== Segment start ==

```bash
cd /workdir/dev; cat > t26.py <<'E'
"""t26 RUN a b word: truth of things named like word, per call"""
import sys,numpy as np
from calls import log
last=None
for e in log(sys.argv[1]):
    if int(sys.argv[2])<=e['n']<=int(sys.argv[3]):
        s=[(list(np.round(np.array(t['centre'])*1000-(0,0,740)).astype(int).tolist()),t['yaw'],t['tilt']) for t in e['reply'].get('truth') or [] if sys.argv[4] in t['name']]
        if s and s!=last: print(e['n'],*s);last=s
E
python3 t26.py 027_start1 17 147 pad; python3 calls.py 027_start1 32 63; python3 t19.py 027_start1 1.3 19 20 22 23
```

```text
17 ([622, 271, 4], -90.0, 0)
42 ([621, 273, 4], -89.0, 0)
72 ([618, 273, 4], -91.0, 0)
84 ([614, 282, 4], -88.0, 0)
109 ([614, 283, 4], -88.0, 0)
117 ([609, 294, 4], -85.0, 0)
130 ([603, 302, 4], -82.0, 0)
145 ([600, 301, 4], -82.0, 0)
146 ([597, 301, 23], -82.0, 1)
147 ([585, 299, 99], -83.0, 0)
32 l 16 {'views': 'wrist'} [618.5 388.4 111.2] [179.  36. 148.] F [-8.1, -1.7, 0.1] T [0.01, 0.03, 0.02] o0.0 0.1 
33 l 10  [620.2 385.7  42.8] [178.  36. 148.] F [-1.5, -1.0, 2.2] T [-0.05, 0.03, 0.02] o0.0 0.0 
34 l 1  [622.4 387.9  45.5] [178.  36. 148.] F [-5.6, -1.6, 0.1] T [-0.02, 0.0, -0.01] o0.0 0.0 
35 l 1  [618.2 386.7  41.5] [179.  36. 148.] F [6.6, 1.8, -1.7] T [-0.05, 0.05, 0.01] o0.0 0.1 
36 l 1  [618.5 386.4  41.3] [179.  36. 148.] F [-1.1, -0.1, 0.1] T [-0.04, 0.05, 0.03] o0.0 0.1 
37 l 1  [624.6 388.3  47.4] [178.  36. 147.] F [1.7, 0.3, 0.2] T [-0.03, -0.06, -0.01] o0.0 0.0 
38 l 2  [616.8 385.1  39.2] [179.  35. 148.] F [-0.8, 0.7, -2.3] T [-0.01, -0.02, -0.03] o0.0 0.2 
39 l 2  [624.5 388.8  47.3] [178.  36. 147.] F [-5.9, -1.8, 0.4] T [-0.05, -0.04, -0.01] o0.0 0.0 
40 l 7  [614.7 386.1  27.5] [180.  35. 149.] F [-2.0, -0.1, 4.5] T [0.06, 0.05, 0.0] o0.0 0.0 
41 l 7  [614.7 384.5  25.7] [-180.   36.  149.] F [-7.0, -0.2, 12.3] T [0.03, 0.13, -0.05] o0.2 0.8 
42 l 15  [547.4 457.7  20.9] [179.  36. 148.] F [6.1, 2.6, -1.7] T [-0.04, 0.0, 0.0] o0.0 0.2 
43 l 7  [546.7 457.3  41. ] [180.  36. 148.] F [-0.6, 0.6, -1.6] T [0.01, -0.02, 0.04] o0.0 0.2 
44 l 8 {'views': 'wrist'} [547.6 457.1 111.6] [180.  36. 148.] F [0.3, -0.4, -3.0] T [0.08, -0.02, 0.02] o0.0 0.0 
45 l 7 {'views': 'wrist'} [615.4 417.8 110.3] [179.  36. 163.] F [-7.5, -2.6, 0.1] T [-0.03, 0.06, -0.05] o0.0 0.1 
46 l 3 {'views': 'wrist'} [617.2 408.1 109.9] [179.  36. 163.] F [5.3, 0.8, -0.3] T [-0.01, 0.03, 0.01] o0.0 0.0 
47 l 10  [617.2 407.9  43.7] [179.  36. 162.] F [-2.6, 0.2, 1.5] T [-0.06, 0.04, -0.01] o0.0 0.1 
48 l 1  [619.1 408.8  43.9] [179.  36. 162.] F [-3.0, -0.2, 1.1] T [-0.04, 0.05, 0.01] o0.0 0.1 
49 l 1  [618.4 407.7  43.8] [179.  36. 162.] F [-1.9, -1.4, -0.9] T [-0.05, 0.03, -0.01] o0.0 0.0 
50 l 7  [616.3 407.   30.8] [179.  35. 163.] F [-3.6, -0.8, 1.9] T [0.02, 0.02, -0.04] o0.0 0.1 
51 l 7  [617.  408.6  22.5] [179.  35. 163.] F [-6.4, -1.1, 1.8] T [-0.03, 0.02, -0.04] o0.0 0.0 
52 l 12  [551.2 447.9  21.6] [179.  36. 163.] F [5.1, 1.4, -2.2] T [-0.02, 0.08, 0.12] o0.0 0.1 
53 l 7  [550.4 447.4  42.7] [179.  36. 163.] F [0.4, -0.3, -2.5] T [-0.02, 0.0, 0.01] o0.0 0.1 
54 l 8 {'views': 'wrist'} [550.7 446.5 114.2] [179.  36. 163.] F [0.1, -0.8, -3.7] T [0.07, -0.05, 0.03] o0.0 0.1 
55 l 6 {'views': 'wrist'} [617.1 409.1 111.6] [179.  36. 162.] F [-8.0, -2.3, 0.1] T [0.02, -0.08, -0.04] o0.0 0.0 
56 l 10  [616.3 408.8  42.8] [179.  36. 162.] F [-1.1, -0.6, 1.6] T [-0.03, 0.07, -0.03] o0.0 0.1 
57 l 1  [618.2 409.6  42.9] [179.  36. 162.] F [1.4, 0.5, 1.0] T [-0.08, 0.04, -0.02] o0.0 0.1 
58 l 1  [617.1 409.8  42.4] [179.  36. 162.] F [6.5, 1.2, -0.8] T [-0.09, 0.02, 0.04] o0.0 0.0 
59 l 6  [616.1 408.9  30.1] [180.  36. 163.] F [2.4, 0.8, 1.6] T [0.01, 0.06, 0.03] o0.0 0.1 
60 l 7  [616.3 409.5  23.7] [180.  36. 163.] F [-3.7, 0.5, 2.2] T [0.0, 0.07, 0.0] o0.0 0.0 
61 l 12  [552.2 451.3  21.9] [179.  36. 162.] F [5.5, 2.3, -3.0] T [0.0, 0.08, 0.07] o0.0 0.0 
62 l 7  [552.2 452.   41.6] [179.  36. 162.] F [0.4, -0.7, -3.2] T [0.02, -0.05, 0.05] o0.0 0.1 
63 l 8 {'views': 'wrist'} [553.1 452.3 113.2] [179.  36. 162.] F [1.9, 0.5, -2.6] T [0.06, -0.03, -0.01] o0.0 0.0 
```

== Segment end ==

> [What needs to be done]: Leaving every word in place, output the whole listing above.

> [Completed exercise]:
```bash
cd /workdir/dev; cat > t26.py <<'E'
"""t26 RUN a b word: truth of things named like word, per call"""
import sys,numpy as np
from calls import log
last=None
for e in log(sys.argv[1]):
    if int(sys.argv[2])<=e['n']<=int(sys.argv[3]):
        s=[(list(np.round(np.array(t['centre'])*1000-(0,0,740)).astype(int).tolist()),t['yaw'],t['tilt']) for t in e['reply'].get('truth') or [] if sys.argv[4] in t['name']]
        if s and s!=last: print(e['n'],*s);last=s
E
python3 t26.py 027_start1 17 147 pad; python3 calls.py 027_start1 32 63; python3 t19.py 027_start1 1.3 19 20 22 23
```

```text
17 ([622, 271, 4], -90.0, 0)
42 ([621, 273, 4], -89.0, 0)
72 ([618, 273, 4], -91.0, 0)
84 ([614, 282, 4], -88.0, 0)
109 ([614, 283, 4], -88.0, 0)
117 ([609, 294, 4], -85.0, 0)
130 ([603, 302, 4], -82.0, 0)
145 ([600, 301, 4], -82.0, 0)
146 ([597, 301, 23], -82.0, 1)
147 ([585, 299, 99], -83.0, 0)
32 l 16 {'views': 'wrist'} [618.5 388.4 111.2] [179.  36. 148.] F [-8.1, -1.7, 0.1] T [0.01, 0.03, 0.02] o0.0 0.1 
33 l 10  [620.2 385.7  42.8] [178.  36. 148.] F [-1.5, -1.0, 2.2] T [-0.05, 0.03, 0.02] o0.0 0.0 
34 l 1  [622.4 387.9  45.5] [178.  36. 148.] F [-5.6, -1.6, 0.1] T [-0.02, 0.0, -0.01] o0.0 0.0 
35 l 1  [618.2 386.7  41.5] [179.  36. 148.] F [6.6, 1.8, -1.7] T [-0.05, 0.05, 0.01] o0.0 0.1 
36 l 1  [618.5 386.4  41.3] [179.  36. 148.] F [-1.1, -0.1, 0.1] T [-0.04, 0.05, 0.03] o0.0 0.1 
37 l 1  [624.6 388.3  47.4] [178.  36. 147.] F [1.7, 0.3, 0.2] T [-0.03, -0.06, -0.01] o0.0 0.0 
38 l 2  [616.8 385.1  39.2] [179.  35. 148.] F [-0.8, 0.7, -2.3] T [-0.01, -0.02, -0.03] o0.0 0.2 
39 l 2  [624.5 388.8  47.3] [178.  36. 147.] F [-5.9, -1.8, 0.4] T [-0.05, -0.04, -0.01] o0.0 0.0 
40 l 7  [614.7 386.1  27.5] [180.  35. 149.] F [-2.0, -0.1, 4.5] T [0.06, 0.05, 0.0] o0.0 0.0 
41 l 7  [614.7 384.5  25.7] [-180.   36.  149.] F [-7.0, -0.2, 12.3] T [0.03, 0.13, -0.05] o0.2 0.8 
42 l 15  [547.4 457.7  20.9] [179.  36. 148.] F [6.1, 2.6, -1.7] T [-0.04, 0.0, 0.0] o0.0 0.2 
43 l 7  [546.7 457.3  41. ] [180.  36. 148.] F [-0.6, 0.6, -1.6] T [0.01, -0.02, 0.04] o0.0 0.2 
44 l 8 {'views': 'wrist'} [547.6 457.1 111.6] [180.  36. 148.] F [0.3, -0.4, -3.0] T [0.08, -0.02, 0.02] o0.0 0.0 
45 l 7 {'views': 'wrist'} [615.4 417.8 110.3] [179.  36. 163.] F [-7.5, -2.6, 0.1] T [-0.03, 0.06, -0.05] o0.0 0.1 
46 l 3 {'views': 'wrist'} [617.2 408.1 109.9] [179.  36. 163.] F [5.3, 0.8, -0.3] T [-0.01, 0.03, 0.01] o0.0 0.0 
47 l 10  [617.2 407.9  43.7] [179.  36. 162.] F [-2.6, 0.2, 1.5] T [-0.06, 0.04, -0.01] o0.0 0.1 
48 l 1  [619.1 408.8  43.9] [179.  36. 162.] F [-3.0, -0.2, 1.1] T [-0.04, 0.05, 0.01] o0.0 0.1 
49 l 1  [618.4 407.7  43.8] [179.  36. 162.] F [-1.9, -1.4, -0.9] T [-0.05, 0.03, -0.01] o0.0 0.0 
50 l 7  [616.3 407.   30.8] [179.  35. 163.] F [-3.6, -0.8, 1.9] T [0.02, 0.02, -0.04] o0.0 0.1 
51 l 7  [617.  408.6  22.5] [179.  35. 163.] F [-6.4, -1.1, 1.8] T [-0.03, 0.02, -0.04] o0.0 0.0 
52 l 12  [551.2 447.9  21.6] [179.  36. 163.] F [5.1, 1.4, -2.2] T [-0.02, 0.08, 0.12] o0.0 0.1 
53 l 7  [550.4 447.4  42.7] [179.  36. 163.] F [0.4, -0.3, -2.5] T [-0.02, 0.0, 0.01] o0.0 0.1 
54 l 8 {'views': 'wrist'} [550.7 446.5 114.2] [179.  36. 163.] F [0.1, -0.8, -3.7] T [0.07, -0.05, 0.03] o0.0 0.1 
55 l 6 {'views': 'wrist'} [617.1 409.1 111.6] [179.  36. 162.] F [-8.0, -2.3, 0.1] T [0.02, -0.08, -0.04] o0.0 0.0 
56 l 10  [616.3 408.8  42.8] [179.  36. 162.] F [-1.1, -0.6, 1.6] T [-0.03, 0.07, -0.03] o0.0 0.1 
57 l 1  [618.2 409.6  42.9] [179.  36. 162.] F [1.4, 0.5, 1.0] T [-0.08, 0.04, -0.02] o0.0 0.1 
58 l 1  [617.1 409.8  42.4] [179.  36. 162.] F [6.5, 1.2, -0.8] T [-0.09, 0.02, 0.04] o0.0 0.0 
59 l 6  [616.1 408.9  30.1] [180.  36. 163.] F [2.4, 0.8, 1.6] T [0.01, 0.06, 0.03] o0.0 0.1 
60 l 7  [616.3 409.5  23.7] [180.  36. 163.] F [-3.7, 0.5, 2.2] T [0.0, 0.07, 0.0] o0.0 0.0 
61 l 12  [552.2 451.3  21.9] [179.  36. 162.] F [5.5, 2.3, -3.0] T [0.0, 0.08, 0.07] o0.0 0.0 
62 l 7  [552.2 452.   41.6] [179.  36. 162.] F [0.4, -0.7, -3.2] T [0.02, -0.05, 0.05] o0.0 0.1 
63 l 8 {'views': 'wrist'} [553.1 452.3 113.2] [179.  36. 162.] F [1.9, 0.5, -2.6] T [0.06, -0.03, -0.01] o0.0 0.0 
```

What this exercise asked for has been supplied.